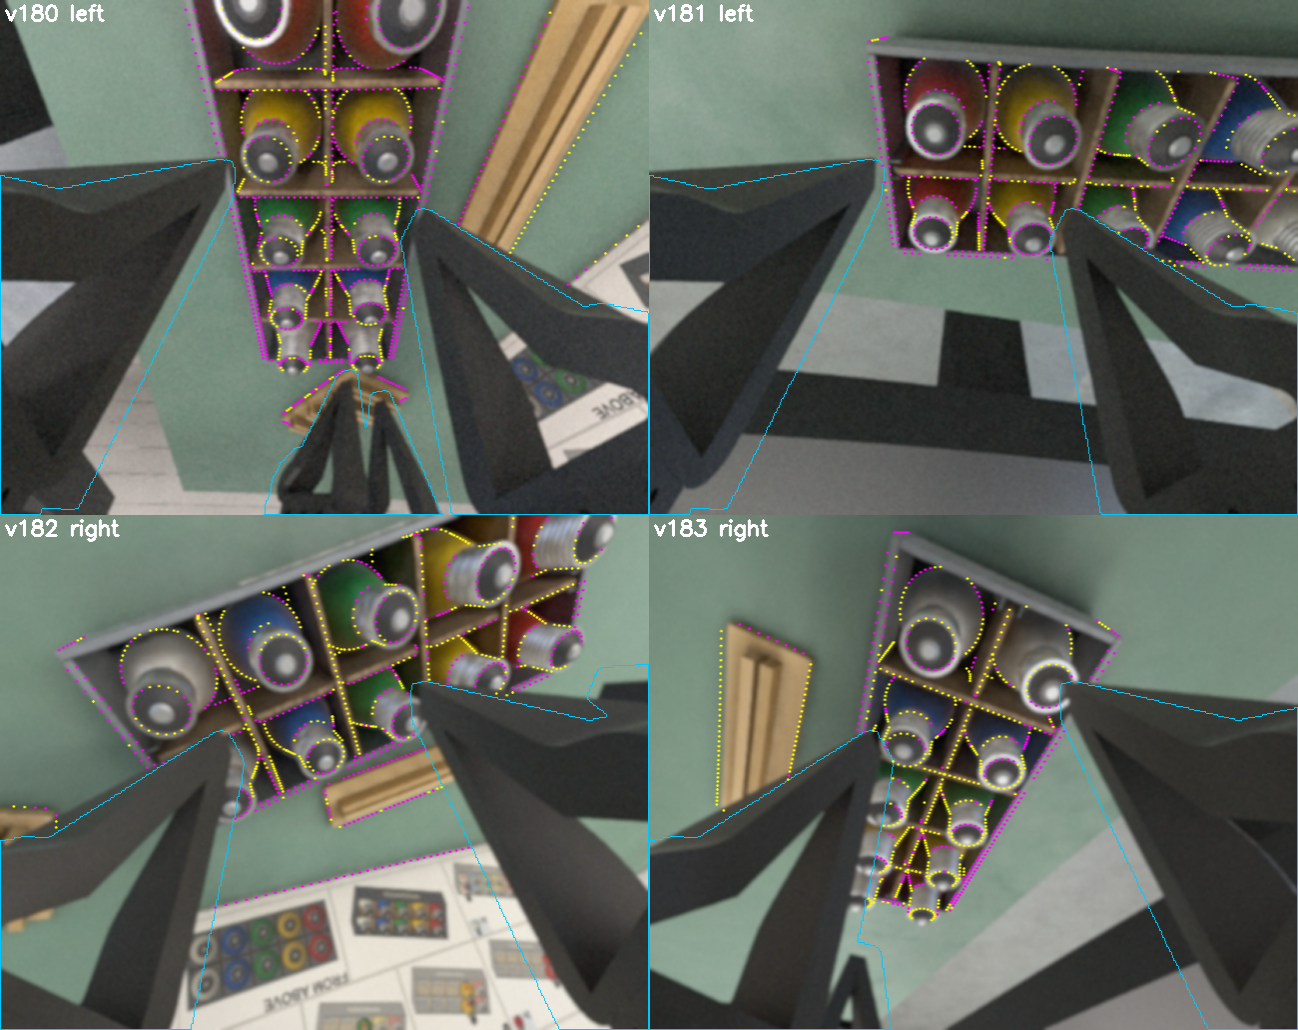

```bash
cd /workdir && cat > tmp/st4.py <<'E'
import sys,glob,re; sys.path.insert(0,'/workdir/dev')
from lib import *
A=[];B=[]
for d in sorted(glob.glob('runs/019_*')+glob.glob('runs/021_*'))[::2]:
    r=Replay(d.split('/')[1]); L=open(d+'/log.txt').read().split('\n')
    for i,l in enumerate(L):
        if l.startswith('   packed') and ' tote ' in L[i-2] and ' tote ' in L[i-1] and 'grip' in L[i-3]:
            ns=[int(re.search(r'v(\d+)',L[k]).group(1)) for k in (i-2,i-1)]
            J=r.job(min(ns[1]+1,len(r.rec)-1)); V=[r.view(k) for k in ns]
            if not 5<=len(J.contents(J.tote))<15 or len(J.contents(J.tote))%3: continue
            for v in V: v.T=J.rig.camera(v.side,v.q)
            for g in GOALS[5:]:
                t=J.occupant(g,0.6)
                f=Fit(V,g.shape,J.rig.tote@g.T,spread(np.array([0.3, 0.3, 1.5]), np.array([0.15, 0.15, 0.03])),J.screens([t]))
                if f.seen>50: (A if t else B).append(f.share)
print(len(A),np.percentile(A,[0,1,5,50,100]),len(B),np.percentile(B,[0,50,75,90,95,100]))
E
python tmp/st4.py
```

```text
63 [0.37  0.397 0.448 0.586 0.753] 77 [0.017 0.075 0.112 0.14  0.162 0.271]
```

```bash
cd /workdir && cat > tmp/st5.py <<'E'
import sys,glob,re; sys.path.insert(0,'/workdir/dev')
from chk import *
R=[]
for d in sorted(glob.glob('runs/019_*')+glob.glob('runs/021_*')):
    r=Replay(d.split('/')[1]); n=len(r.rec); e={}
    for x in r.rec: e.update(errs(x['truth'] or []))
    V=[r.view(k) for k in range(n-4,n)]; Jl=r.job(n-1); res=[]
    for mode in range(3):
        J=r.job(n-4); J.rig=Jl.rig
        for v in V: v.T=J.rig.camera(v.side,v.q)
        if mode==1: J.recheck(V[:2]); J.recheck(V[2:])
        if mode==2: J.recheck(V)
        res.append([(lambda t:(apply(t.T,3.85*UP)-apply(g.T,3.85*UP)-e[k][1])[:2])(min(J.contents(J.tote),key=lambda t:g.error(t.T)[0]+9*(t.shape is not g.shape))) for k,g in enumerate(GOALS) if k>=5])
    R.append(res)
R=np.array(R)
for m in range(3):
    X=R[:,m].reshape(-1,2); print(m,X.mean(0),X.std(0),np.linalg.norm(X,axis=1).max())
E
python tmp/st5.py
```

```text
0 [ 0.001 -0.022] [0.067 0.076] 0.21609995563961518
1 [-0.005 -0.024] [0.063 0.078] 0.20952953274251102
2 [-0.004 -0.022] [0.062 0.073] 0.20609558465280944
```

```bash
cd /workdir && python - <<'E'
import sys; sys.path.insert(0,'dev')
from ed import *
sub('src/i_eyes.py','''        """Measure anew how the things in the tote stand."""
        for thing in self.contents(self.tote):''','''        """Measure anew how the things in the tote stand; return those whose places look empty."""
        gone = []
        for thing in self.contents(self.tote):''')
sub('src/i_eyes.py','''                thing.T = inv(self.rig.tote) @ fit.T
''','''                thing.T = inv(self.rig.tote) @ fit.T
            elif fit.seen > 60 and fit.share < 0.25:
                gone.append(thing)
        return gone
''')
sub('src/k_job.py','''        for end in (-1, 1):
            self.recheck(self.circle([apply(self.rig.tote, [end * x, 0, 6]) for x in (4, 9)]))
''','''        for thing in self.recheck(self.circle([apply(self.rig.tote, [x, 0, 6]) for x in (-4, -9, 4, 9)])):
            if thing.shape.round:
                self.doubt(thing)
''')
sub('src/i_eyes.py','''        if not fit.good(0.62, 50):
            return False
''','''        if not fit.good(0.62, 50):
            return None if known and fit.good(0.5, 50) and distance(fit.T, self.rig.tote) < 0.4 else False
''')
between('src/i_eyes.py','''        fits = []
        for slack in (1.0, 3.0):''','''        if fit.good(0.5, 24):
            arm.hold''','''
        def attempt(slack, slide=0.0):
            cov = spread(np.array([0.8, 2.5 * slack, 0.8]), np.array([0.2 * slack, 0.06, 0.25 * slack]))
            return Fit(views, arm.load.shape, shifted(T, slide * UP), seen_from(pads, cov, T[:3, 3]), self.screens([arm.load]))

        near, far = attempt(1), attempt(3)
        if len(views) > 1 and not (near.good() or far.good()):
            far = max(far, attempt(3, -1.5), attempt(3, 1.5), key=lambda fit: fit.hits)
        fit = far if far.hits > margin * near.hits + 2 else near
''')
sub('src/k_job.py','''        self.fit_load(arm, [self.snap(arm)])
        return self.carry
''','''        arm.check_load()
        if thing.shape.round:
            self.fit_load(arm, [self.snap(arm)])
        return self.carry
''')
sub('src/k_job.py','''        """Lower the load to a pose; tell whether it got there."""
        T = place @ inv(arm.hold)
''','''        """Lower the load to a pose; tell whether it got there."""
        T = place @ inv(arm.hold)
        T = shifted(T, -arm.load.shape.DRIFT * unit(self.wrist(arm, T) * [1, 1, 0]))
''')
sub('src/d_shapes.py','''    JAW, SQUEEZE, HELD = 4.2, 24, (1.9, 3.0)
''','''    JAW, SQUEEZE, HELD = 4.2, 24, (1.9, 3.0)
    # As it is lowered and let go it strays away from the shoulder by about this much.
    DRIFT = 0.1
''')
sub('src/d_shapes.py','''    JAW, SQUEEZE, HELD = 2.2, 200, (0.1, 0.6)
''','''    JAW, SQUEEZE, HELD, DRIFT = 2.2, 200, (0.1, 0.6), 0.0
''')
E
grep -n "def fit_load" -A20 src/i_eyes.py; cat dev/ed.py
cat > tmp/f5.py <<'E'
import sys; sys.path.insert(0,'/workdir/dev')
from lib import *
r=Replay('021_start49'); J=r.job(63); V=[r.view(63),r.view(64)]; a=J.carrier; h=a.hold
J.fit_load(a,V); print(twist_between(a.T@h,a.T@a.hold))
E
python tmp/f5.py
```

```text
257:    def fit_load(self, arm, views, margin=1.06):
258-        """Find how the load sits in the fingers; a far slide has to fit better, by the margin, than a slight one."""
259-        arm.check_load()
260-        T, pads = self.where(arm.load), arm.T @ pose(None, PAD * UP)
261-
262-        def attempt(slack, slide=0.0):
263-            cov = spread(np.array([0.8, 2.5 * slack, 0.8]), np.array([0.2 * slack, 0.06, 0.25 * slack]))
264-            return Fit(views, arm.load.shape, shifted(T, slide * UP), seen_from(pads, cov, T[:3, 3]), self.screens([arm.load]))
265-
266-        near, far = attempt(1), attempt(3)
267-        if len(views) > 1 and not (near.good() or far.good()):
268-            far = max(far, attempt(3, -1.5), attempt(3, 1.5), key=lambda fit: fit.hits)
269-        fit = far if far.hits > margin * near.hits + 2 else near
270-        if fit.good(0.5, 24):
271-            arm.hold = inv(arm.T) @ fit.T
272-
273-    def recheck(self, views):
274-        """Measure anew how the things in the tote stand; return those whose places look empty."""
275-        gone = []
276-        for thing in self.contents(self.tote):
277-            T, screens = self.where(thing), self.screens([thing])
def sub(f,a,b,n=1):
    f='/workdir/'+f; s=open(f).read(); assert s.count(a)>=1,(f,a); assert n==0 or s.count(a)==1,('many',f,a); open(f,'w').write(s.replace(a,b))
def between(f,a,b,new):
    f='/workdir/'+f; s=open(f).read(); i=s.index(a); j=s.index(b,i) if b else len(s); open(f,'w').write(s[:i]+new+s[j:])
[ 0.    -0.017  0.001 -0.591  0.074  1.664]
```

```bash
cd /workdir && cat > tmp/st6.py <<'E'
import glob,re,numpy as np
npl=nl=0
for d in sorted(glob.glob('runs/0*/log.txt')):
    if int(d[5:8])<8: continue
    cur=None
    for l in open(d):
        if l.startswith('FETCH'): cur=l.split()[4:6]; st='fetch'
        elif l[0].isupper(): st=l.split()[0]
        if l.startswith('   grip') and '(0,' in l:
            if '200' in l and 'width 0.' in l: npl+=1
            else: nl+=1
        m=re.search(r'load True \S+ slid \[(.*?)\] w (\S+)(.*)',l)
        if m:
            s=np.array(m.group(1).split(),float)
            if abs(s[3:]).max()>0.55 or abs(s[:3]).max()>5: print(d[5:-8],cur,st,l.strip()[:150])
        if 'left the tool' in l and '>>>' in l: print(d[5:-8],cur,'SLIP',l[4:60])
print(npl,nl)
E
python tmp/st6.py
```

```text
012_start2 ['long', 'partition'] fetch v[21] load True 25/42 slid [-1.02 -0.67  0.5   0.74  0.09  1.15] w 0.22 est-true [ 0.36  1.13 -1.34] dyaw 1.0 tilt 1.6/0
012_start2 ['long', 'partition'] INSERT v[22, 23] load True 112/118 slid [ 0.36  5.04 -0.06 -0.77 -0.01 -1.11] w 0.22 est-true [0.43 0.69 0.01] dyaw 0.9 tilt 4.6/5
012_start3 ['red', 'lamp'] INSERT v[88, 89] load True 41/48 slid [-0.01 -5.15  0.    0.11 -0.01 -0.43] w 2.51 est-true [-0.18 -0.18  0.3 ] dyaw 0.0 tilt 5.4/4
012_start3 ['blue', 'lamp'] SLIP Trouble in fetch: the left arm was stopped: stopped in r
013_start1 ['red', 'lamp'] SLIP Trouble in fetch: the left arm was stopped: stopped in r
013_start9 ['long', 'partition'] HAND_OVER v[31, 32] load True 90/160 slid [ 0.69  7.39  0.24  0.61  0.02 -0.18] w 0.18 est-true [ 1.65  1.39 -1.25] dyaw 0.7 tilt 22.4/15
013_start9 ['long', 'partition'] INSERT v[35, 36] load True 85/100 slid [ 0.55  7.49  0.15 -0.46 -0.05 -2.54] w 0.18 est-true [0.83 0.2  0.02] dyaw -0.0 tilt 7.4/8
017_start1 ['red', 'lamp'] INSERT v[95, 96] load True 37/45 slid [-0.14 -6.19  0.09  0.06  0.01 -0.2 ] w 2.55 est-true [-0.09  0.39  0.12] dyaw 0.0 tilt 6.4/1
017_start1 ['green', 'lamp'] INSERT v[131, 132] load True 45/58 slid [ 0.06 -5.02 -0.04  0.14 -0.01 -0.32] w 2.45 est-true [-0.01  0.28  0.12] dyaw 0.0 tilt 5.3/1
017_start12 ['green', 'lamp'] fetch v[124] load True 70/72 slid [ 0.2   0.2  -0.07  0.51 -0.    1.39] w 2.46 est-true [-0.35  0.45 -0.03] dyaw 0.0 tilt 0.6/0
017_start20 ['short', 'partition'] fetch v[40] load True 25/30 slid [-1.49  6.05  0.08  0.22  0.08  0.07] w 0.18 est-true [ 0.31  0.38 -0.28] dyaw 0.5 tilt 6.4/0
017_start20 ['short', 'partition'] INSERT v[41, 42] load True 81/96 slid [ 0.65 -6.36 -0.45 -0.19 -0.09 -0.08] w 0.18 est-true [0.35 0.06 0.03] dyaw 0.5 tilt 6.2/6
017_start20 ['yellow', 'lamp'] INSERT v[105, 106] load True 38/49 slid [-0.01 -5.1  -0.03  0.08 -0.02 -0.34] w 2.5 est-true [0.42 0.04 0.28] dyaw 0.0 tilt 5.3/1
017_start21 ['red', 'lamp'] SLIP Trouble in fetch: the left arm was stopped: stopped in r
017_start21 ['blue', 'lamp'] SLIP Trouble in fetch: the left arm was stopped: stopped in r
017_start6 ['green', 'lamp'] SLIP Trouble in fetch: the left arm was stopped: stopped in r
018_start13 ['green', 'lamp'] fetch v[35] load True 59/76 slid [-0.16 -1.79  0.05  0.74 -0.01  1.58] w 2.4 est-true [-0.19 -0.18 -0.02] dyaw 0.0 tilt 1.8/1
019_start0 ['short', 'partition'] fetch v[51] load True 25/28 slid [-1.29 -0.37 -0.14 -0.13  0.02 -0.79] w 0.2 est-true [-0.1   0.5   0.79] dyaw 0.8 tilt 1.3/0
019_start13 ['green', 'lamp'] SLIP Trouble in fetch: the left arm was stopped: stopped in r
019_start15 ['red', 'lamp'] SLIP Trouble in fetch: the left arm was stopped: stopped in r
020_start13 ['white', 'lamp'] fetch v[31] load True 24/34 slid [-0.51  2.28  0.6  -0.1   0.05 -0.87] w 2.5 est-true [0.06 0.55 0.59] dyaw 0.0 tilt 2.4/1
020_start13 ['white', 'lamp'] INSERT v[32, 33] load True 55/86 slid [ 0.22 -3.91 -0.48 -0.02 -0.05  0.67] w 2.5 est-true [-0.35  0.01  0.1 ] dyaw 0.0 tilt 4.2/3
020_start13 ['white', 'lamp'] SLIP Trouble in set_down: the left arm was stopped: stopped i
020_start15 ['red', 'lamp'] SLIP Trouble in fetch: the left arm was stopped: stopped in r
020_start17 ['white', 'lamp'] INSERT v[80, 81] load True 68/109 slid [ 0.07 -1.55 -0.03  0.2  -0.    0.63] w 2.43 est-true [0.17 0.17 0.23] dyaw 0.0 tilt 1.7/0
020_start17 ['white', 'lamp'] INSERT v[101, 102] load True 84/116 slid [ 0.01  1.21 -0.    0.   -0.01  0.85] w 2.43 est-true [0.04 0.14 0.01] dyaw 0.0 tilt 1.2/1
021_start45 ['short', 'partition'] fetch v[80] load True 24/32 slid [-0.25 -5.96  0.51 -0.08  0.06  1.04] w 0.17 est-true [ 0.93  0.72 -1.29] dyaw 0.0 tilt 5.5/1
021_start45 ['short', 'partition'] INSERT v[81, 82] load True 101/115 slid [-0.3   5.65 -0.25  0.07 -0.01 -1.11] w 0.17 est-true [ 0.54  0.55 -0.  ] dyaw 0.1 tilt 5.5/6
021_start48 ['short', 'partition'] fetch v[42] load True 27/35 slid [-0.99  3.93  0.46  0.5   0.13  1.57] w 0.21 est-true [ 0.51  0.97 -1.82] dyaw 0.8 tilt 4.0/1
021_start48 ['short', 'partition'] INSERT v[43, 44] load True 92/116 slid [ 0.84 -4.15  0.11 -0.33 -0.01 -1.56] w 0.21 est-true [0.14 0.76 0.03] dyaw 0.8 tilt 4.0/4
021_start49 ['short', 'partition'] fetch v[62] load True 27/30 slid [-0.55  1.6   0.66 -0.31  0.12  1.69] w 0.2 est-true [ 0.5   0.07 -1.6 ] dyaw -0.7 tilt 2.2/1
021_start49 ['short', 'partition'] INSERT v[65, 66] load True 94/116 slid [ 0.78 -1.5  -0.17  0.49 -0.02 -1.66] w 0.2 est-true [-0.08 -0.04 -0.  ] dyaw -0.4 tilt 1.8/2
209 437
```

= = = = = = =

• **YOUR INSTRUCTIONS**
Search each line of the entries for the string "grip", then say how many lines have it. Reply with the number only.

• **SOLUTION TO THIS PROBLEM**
2